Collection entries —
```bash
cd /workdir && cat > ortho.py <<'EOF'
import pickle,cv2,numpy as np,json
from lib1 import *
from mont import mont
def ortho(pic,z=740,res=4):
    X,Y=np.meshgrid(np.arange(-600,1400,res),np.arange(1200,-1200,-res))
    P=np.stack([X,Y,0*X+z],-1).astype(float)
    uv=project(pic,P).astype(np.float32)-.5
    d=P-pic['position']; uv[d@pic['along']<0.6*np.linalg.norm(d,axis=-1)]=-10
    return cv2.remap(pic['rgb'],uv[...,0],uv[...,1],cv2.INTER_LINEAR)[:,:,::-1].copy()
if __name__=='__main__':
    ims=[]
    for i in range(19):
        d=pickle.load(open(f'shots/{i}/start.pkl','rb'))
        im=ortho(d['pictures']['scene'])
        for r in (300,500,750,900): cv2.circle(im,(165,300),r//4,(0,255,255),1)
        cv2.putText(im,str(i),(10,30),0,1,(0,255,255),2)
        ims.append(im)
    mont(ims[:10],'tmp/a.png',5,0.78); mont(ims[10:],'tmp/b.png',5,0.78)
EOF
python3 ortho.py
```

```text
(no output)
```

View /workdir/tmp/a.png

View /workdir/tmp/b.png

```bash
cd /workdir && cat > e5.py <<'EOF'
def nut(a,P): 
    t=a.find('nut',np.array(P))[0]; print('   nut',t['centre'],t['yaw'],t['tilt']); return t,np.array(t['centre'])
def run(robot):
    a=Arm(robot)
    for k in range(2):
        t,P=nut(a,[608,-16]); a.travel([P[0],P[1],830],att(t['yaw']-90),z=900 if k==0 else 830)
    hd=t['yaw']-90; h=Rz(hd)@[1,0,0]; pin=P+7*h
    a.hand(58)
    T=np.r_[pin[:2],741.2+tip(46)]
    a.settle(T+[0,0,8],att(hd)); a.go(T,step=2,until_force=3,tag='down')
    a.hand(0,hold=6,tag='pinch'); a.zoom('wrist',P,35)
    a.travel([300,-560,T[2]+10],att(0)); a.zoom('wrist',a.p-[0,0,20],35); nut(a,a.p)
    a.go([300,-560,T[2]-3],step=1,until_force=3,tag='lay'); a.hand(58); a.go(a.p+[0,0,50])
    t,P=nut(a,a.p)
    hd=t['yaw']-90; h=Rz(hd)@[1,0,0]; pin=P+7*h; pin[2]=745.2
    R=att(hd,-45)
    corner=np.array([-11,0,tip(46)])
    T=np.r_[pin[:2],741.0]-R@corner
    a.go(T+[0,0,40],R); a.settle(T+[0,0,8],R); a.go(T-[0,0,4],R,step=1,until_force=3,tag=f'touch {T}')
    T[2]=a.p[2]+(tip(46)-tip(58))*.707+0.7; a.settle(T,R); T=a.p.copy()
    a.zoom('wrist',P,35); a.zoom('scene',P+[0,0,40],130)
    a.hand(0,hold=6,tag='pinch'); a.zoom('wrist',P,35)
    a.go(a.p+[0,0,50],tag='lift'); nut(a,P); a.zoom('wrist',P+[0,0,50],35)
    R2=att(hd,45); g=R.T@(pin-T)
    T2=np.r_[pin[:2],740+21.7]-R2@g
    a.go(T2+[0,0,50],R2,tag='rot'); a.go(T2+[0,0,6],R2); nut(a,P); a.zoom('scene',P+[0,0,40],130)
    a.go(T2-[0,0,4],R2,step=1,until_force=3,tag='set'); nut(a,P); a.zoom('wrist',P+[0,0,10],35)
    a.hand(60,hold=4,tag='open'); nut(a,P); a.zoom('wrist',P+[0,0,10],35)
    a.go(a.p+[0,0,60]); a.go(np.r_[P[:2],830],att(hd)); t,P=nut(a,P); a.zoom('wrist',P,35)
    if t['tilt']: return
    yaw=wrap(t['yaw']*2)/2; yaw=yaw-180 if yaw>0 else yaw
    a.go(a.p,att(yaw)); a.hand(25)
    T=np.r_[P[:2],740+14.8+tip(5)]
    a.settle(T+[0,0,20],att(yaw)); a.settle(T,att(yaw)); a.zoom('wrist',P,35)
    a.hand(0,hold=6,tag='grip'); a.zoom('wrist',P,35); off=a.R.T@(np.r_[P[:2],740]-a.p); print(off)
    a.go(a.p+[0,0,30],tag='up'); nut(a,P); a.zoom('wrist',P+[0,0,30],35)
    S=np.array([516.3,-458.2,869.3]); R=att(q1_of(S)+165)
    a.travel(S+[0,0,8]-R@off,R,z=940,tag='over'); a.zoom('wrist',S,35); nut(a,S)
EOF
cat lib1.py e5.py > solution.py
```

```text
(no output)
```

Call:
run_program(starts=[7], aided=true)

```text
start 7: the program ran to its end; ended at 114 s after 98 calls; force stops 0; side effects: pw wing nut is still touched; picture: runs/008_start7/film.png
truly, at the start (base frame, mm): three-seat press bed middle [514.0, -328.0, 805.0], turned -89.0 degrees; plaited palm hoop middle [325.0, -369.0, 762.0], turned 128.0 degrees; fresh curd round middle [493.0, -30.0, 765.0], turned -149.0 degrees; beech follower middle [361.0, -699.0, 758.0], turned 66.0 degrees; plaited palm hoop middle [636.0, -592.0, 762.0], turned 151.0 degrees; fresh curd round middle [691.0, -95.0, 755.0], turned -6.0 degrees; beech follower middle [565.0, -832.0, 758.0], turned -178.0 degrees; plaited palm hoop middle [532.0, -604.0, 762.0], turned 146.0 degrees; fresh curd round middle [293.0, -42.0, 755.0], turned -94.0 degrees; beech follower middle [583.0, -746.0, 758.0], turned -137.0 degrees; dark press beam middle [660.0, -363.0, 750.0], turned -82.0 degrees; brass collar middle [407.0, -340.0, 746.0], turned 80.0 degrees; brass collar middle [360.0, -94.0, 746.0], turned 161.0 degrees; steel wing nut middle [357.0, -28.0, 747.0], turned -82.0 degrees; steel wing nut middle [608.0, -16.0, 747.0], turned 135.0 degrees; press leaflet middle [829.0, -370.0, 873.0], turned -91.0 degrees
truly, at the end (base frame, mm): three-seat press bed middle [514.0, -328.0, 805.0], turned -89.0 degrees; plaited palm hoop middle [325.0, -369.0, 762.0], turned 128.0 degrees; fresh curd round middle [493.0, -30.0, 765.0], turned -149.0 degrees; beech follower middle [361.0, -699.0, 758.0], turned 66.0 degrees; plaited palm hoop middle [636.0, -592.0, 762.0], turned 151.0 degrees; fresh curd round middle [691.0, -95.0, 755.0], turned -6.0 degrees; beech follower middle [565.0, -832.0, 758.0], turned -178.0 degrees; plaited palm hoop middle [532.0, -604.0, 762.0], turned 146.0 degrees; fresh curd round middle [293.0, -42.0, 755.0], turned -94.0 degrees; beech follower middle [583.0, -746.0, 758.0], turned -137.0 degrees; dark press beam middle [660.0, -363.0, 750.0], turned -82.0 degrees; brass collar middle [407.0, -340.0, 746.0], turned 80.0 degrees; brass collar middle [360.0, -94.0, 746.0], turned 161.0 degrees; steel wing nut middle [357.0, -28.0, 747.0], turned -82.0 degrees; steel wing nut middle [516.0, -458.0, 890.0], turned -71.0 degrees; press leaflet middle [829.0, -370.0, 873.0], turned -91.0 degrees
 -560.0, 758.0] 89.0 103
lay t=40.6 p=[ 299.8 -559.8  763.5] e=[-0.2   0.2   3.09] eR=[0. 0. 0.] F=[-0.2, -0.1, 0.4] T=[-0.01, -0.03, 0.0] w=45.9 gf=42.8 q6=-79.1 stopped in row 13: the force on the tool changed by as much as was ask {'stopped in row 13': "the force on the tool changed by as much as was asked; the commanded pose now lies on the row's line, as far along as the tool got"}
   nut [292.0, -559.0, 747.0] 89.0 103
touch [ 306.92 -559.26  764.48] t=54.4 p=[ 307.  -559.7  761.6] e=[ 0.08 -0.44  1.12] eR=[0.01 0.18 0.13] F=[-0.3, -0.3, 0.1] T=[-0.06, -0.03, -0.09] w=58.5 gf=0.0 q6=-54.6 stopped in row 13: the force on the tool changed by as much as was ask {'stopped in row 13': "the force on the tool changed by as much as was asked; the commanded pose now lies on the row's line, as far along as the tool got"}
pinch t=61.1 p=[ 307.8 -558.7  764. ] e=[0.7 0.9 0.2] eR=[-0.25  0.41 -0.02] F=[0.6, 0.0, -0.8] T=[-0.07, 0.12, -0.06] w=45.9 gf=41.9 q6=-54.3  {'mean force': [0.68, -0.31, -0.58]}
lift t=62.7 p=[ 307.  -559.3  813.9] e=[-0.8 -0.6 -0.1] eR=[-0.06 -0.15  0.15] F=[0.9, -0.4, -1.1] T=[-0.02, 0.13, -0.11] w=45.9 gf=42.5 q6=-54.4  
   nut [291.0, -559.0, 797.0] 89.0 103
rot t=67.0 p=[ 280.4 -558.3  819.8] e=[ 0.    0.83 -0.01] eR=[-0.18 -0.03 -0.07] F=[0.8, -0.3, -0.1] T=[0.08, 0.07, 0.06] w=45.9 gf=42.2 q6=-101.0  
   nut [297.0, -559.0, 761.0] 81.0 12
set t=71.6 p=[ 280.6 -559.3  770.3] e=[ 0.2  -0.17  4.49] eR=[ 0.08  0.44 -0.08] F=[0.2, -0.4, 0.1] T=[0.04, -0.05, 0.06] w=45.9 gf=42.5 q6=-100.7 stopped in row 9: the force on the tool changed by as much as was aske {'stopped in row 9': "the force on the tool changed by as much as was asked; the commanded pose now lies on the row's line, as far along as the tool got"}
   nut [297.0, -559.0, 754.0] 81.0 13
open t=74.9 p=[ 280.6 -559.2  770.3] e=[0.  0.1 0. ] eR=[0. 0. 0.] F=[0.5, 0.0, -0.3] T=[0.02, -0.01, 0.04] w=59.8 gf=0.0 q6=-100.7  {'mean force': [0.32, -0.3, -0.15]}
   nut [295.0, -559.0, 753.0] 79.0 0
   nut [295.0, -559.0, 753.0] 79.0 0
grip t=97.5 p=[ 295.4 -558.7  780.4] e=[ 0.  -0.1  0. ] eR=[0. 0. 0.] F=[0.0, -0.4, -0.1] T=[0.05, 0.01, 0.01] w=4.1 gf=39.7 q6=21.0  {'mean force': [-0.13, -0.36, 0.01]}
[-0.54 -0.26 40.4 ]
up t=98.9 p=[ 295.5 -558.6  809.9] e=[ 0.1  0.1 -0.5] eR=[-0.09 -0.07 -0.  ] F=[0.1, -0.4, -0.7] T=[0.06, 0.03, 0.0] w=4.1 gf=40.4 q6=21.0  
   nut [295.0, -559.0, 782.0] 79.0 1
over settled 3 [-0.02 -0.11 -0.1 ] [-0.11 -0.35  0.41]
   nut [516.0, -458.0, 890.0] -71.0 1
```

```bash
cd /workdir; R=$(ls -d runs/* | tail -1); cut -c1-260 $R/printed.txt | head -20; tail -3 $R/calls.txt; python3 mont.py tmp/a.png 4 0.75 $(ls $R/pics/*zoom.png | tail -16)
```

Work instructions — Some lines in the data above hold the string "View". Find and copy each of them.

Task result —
View /workdir/tmp/a.png
View /workdir/tmp/b.png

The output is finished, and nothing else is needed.